Marto niepotrzebnie przykro. Po prostu pospieszyłam się o jakiś miesiąc. Ale liczyłam, że wiosna przyjdzie o czasie. Obiecuję, że obfocę wszystkie pączki i następna tura zdjęć będzie czysto kaktusowa
Olu, Marzenko dziękuję. Tu niewiele osób podziwia hoje. Ja sama zaraziłam się w ubiegłym roku i miło mi zarażać innych. Szkoda, że te rośliny są tak diabelnie drogie.

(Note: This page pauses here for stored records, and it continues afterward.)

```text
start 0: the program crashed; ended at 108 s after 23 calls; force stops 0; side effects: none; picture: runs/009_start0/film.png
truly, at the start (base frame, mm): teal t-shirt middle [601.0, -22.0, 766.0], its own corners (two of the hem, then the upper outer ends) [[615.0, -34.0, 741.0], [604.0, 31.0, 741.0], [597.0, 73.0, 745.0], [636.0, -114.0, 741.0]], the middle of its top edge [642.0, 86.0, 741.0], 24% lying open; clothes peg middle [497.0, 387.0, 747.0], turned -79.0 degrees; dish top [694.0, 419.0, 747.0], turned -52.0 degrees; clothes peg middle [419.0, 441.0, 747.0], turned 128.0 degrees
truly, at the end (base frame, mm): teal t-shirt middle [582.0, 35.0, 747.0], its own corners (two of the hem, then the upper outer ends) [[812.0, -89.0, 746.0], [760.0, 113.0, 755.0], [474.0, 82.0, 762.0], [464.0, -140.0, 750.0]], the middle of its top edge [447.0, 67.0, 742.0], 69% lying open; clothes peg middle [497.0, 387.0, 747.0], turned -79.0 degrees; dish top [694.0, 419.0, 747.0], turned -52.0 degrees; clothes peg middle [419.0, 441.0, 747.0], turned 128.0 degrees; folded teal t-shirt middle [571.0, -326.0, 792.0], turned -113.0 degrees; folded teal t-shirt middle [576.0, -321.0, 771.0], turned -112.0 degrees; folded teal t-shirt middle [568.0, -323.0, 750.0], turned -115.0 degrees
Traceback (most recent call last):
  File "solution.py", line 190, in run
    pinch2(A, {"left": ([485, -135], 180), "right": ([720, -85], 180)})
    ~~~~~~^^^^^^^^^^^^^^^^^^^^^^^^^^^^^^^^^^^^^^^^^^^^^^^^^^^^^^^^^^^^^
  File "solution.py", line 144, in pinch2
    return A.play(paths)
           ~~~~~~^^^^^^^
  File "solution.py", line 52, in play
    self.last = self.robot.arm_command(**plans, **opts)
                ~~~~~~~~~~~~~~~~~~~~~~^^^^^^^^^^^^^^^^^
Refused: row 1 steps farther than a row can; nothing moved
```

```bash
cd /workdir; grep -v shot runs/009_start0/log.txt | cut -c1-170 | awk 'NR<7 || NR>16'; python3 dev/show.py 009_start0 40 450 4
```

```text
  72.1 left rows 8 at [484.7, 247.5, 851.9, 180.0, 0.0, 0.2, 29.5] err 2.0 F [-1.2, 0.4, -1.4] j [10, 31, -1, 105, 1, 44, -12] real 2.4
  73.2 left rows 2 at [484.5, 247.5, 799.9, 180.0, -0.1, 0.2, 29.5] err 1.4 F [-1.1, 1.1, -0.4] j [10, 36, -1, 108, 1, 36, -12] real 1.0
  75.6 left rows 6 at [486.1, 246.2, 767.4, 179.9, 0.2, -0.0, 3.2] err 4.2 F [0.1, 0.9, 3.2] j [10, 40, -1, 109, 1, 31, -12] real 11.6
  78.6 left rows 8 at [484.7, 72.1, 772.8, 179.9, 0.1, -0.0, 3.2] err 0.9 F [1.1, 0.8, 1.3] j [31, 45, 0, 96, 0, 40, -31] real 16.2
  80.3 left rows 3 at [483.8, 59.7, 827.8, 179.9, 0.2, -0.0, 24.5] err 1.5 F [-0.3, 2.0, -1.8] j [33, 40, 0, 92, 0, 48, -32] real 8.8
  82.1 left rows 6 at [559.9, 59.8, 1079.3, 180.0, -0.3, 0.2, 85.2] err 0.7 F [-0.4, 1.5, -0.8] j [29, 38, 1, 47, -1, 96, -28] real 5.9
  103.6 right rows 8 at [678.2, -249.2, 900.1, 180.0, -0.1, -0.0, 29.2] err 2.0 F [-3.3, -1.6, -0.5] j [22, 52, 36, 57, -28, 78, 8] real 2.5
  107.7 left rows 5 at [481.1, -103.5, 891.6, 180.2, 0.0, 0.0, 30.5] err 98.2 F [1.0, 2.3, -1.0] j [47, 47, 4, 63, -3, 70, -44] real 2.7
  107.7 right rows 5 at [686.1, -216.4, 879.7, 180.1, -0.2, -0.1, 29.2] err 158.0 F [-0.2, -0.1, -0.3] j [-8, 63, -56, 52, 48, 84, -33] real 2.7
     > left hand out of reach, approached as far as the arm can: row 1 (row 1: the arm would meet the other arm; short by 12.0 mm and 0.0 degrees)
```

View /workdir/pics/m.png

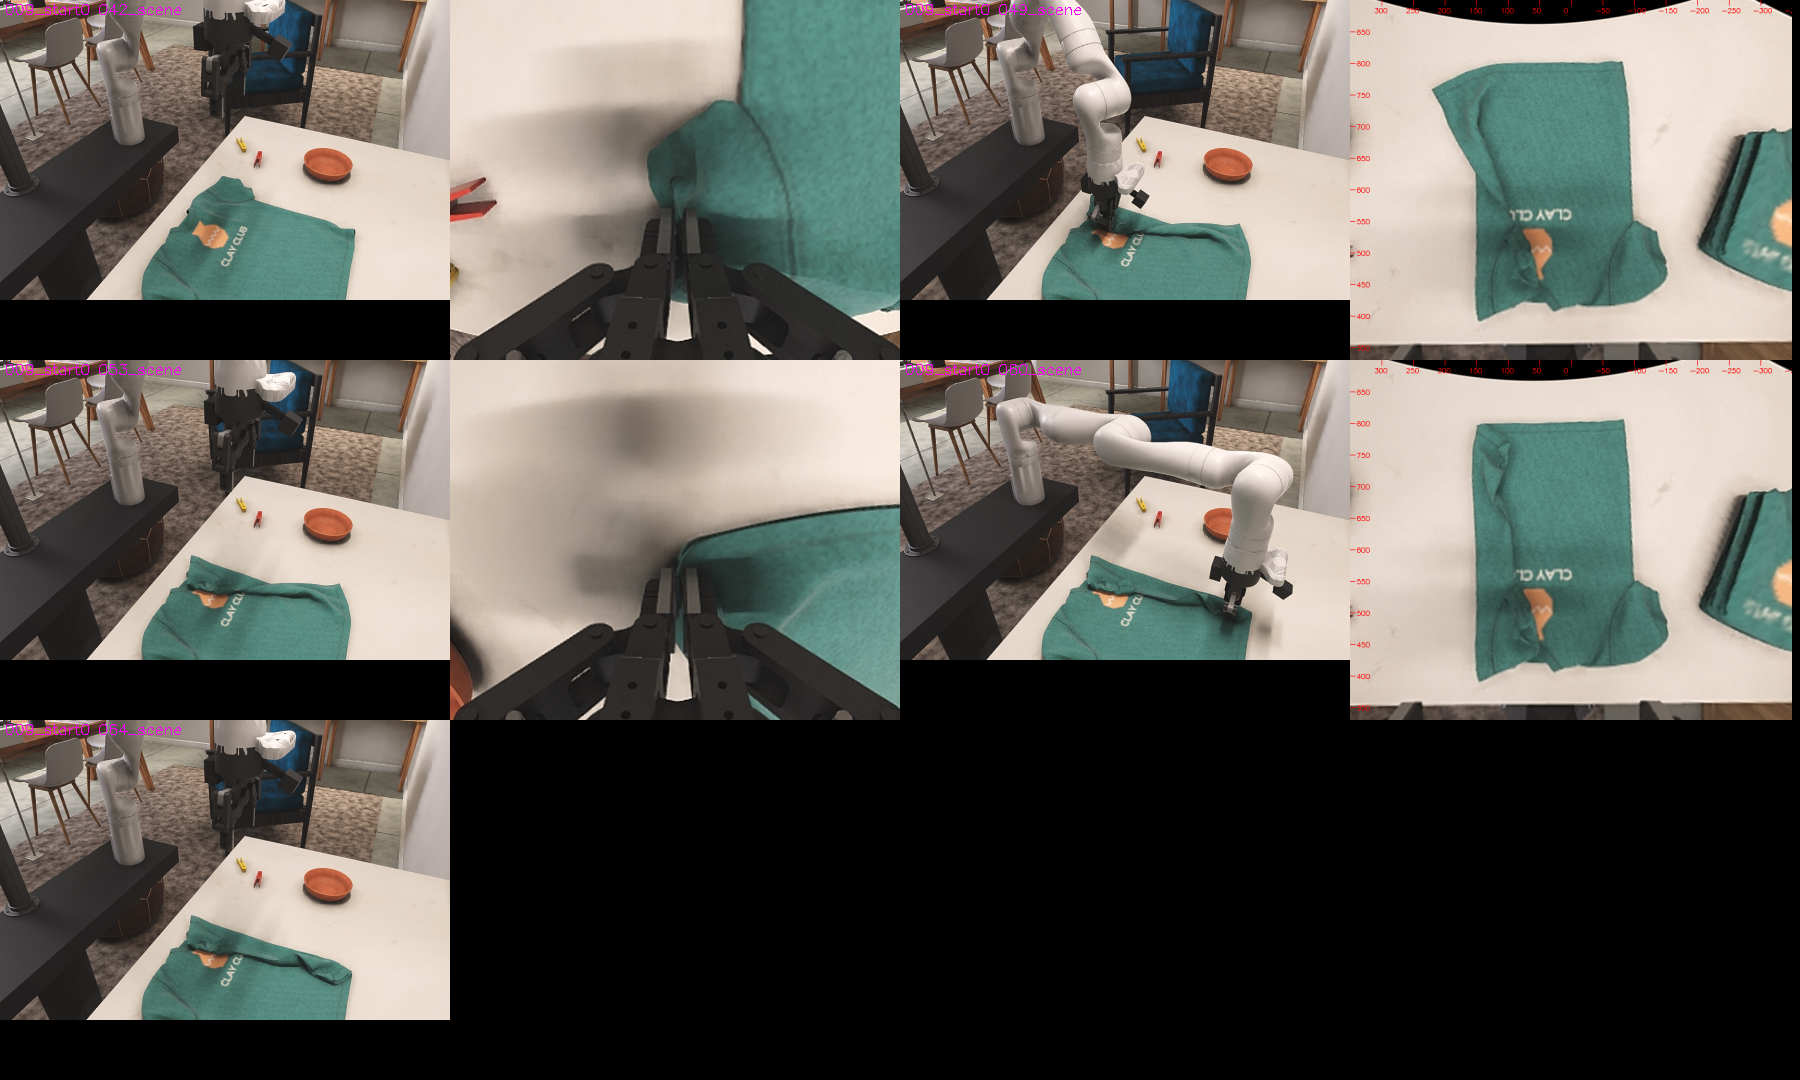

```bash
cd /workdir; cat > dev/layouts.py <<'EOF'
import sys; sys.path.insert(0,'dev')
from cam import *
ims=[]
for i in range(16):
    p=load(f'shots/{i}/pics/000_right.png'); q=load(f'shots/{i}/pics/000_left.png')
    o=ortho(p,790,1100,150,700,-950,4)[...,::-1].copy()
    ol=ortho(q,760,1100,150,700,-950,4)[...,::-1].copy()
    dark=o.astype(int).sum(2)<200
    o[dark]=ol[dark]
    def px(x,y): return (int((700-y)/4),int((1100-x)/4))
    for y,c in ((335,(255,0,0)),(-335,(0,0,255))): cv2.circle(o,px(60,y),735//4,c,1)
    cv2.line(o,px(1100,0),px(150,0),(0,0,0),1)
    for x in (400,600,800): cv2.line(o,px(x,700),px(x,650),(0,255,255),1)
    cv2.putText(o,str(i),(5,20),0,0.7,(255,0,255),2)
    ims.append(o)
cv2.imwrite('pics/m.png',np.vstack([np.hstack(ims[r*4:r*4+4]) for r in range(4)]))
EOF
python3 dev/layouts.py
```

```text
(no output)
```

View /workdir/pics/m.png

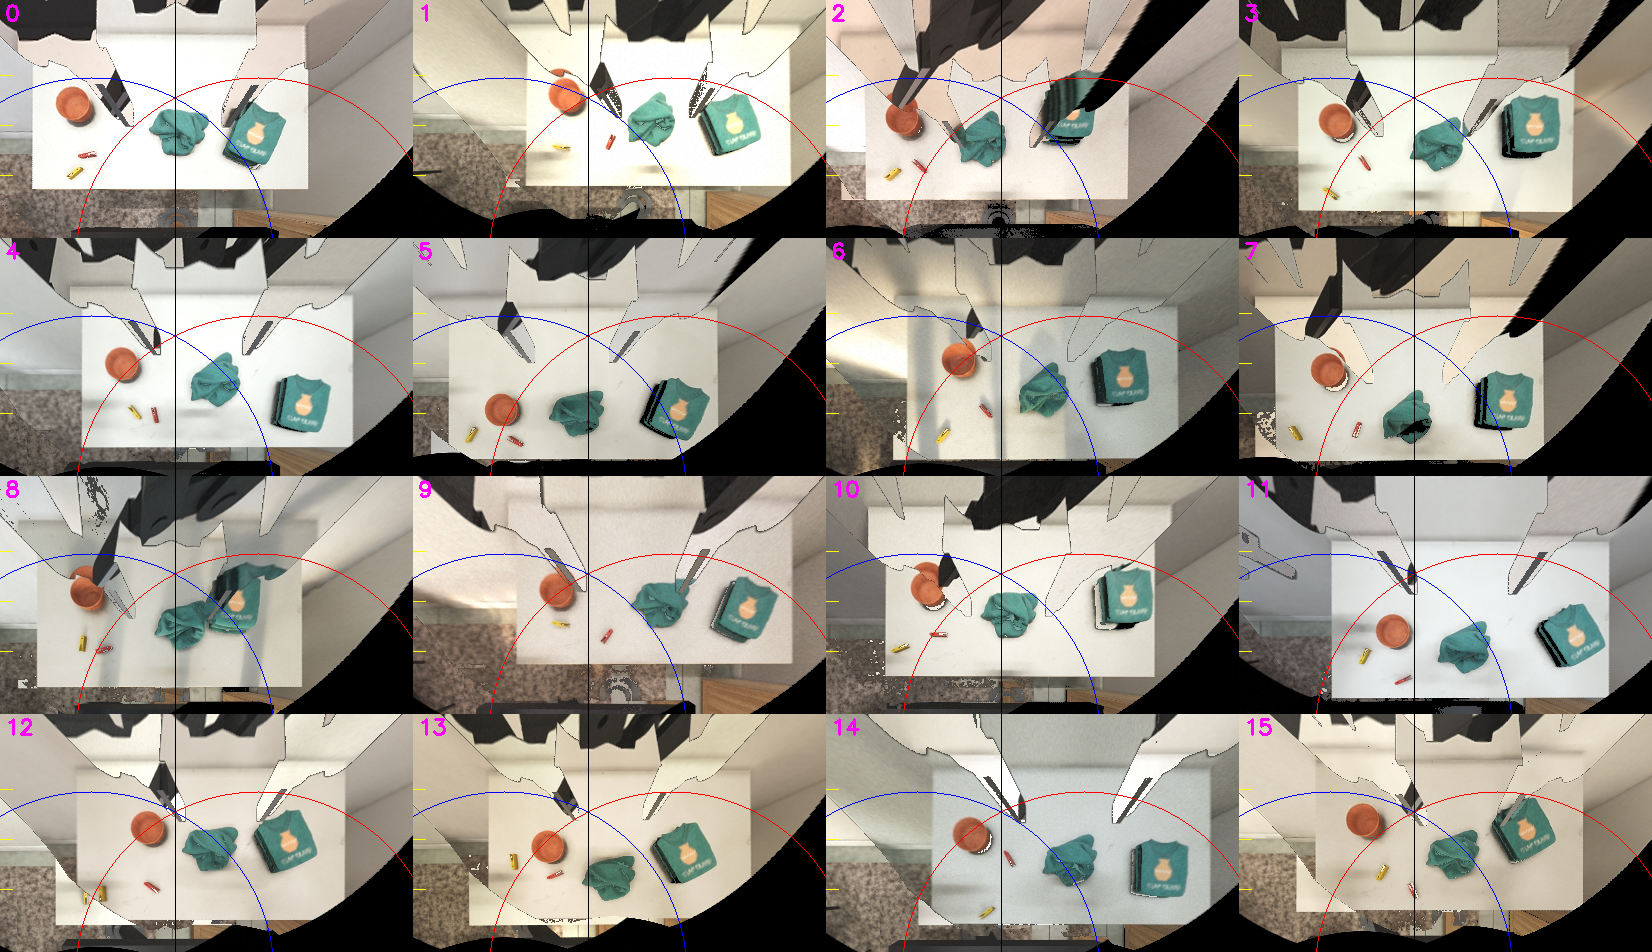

Mateusz pamiętając, co mi wywinął w minionym sezonie, raczej nie liczę na bukiet. Ale po cichu trzymam kciuki, aby Twoja zazdrość miała jakiś wpływ na kwitnienie
Justyna oczywiście możesz sobie zgapiać co chcesz

Jest to fajny sposób na nie tylko zimowanie, ale też pomieszczenie wielu roślin na niewielkim parapecie. Co prawda z tymi temp zimowania to różnie było, od 5-15*C, ale to i tak lepsze niż ciepłe parapety, albo lodowaty strych.
Paula mam jeszcze ze dwa grubosze, scillę, ze 3 chwasty których publikować się nie odważę

, a reszta miejsca czeka na przeprowadzkę hoi. Póki co stoi tam jeszcze spora Pisonia umbellifera 'Variegata' i Sanchezia parvibracteata. Ten ładny, zieleniutki busz nie przetrwał u mnie zimy. Przynajmniej nie zadowalająco. Nie chcę karykatur trzymać.
Heniu 
Masz rację, hoje są ładniejsze niż kaktusy. Zaryzykowałabym stwierdzeniem, że ładniej kwitną. Ale wciąż uważam, że dla hoi to powinien być wątek w innym dziale.Nawet jeśli są sucholubami. Tylko mnie się zwyczajnie nie chce prowadzić dwóch wątków.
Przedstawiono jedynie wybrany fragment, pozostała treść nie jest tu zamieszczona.